If all of this has already been covered by you then let me know and I'll go onto the great outdoors - i.e. outside of the home & garden.  But don't want to either bore you or overwhelm you totally.

They are SUCH hard work - but so worth it!  Regards, Teri ;)
- By perrodeagua [gb] Date 07.09.05 16:39 UTC
I  had a friend who had a pup that she thought was nervous at 4 weeks old when the new owners were coming to see them.  It wouldn't go anywhere near anybody and quivered away, at 7 weeks old she was the most outgoing and took her breeder a long time to think about selling her at all.  She's in a new home now and a little horror.
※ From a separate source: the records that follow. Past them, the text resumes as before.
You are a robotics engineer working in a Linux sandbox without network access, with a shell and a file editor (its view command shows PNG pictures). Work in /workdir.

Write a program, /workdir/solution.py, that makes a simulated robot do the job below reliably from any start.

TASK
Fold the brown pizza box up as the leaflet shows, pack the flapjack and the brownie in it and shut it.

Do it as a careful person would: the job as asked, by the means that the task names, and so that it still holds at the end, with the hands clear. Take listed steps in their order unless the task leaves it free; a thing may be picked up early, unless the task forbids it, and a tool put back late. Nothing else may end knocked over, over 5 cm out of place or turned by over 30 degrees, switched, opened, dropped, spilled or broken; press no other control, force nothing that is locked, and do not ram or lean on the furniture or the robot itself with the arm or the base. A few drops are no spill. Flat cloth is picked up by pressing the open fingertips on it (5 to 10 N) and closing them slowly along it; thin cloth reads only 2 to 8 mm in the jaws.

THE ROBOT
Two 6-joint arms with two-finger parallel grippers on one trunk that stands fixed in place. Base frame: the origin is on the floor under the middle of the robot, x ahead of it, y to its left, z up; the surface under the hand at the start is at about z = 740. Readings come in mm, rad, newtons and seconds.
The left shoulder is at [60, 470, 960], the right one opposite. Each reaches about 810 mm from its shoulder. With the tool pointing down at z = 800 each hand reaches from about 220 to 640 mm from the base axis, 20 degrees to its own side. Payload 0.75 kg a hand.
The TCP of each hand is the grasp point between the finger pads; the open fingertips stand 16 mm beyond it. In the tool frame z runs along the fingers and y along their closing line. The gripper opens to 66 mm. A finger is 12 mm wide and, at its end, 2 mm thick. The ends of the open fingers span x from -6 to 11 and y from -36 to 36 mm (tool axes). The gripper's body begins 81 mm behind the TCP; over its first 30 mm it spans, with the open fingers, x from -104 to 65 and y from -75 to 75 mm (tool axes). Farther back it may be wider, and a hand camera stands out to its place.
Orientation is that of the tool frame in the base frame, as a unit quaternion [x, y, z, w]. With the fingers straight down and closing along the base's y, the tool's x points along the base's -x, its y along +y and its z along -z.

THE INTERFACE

It's still early days for your pup and others have said she may just seem a bit overawed by her brothers and sisters, I wouldn't start worrying yet, you'd be surprised how much they can change in a week.  Hope all goes well.
- By Trevor [gb] Date 08.09.05 05:32 UTC
We had a puppy who was just like this at 5 /6 weeks. she stayed at the back of the puppy pen and was always the last to come out for a cuddle etc. We kept her as we were worried about how she would cope and she has turned out to have the best , most laid back temperament of any dog we have owned. She is our Lily who works with me as a PAT dog with autistic youngsters, regularly represents the breed at Discover dogs , greets all visitors with gentle good humour and is simply a joy to live with( and has also won a Res CC in breed to boot :D) It could be that like Lily your pup simply has a quiet nature and is overwhelmed by her more boisterous brothers and sisters. Unfortunately Lily's mum developed epilepsy after the litter so we have never bred on from Lily and she has never had the chance to pass on her fabulous temperament. :(

Yvonne
- By minnie mouse [in] Date 10.09.05 15:17 UTC
hi all I have dediced to keep the nervous little girl puppy, she would get to stressed  out going to a new home. Thank you for all your advice i will be taking it.
- By mannyG [us] Date 10.09.05 16:48 UTC
psht
- By MINI-MEG [gb] Date 10.09.05 17:37 UTC
wat does psht mean mannyg? sorry for sounding dumb lol :)
- By mannyG [us] Date 10.09.05 22:43 UTC
I posted something innapopriate and i decided to edit it out with a "Psht" , clever huh?